I sometimes see references to the question of “Cattle or Pets” when it comes to computer hardware. I first saw this in discussions about how server farms were administrated.

Hardware

“Pets” was the older practice: each server had its own purpose, some were unique, administrators often gave the servers names. They were cared for like pets, meaning they were treated with care and allowed to die of old age. So, there might be several different types and vintages of servers in the same location.

“Cattle” was the new hot idea. Cows don’t get named, their own personal quirks aren’t catered to. Cows don’t get babied, especially when a cow has clearly gone lame or outlived its purpose. It gets sold or put down and a new cow is brought in.* There’s a schedule and it’s better to clean out everything old and replace with new, on a schedule.

The Cattle mentality depends on a lot of assumptions. One of those assumptions is that whatever is brought in on the schedule will be at least as capable and reliable as the thing it replaces. Another assumption is computer hardware will be relatively cheap compared to the labor to administer that hardware. If labor is cheap than hardware, then it makes sense to keep whatever is still working and train people on how to work with different systems of different types.

I am not certain the “Cattle” viewpoint is as effiicient as it was portrayed. At least, it’s not as efficient when it comes to hardware and software that a business or household might depend on. “If it’s not broke, don’t fix it” is a rule most large software companies no longer follow, and some hardware manufacturers ignore it too.

Social Media

I think social media is in a mirror position. The social media companies want their users to see them as “Pets”: very individual, irreplaceable, dearly loved Pets.

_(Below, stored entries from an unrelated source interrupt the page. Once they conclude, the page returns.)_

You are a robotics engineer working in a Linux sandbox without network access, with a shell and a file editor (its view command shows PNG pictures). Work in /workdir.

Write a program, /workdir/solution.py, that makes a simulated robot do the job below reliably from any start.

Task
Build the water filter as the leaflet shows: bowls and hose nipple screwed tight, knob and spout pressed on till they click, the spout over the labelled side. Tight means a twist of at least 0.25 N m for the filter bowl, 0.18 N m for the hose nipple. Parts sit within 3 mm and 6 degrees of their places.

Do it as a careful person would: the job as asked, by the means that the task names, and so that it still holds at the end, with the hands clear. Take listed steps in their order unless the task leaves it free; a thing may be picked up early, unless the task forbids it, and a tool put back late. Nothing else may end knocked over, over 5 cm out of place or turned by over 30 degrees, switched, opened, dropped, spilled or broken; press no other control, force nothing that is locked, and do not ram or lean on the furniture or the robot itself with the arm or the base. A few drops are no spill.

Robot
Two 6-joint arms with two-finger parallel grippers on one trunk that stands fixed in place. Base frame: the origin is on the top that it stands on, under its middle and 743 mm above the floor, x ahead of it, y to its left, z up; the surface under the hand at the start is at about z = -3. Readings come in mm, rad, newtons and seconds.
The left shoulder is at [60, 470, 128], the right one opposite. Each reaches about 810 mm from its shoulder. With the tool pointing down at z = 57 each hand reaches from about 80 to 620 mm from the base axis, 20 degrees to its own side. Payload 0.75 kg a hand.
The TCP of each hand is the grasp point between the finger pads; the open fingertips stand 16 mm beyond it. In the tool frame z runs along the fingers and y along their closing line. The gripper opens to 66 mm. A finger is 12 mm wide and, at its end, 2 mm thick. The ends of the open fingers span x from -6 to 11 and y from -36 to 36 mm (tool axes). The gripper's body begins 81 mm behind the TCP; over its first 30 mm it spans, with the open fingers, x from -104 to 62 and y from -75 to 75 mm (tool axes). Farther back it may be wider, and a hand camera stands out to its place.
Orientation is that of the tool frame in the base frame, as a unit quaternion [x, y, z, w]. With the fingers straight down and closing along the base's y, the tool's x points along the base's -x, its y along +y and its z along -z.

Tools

Yet, the arc of most social media platforms seems to be the same. There’s an initial growth phase where the social media company is trying to find something which differentiates it. Growing users is more important than how the users are grown. There’s an intermediate phase, where the social media company starts trying to make some money off of their platform. If they don’t charge users a subscription fee, then it becomes trickier. Usually ads and the information harvesting for targeted ads are somewhere in the mix.

It’s also during this intermediate phase, if the social media company gets there, that “regular” users start showing up. After that there’s a long slow managed decline. Enough “regular” users are showing up that some of the quirkier things get a lot more scrutiny. Maybe the quirkier things get some legal and regulatory scrutiny too. Meanwhile, advertisers are paying more, but also expecting more responsiveness to their complaints. And the social media company will start copying rivals’ ideas.

At which point, a new social media company or two will show up with their own quirky thing which differentiates them. The die hard fans of the old social media company aren’t as loyal. Why be loyal when the old platform is no longer what it once was? The newer members of the old social media company are there because it’s useful. They will leave when it’s not; the large established social media companies all have similar features.

Conclusion: It’s All Backwards

So, social media companies are the “Cattle,” even though they are trying desperately not to be. And the hardware and programs which work and work well are the “Pets,” even though hardware and software companies desperately want them to be seen as Cattle which get replaced regularly and provide a revenue stream regularly.

The world runs on irony.

*Never mind that in the age-old tradition of the world running on irony, most of the people applying “Cattle” to various server management practices had never been on commercial ranches themselves. There are ways in which cattle are all treated the same, but there are also ways in which cattle have their own definite personalities. I’ve yet to meet a person who works with cows professionally who doesn’t acknowledge this, but I don’t think the computer programmers thought to ask.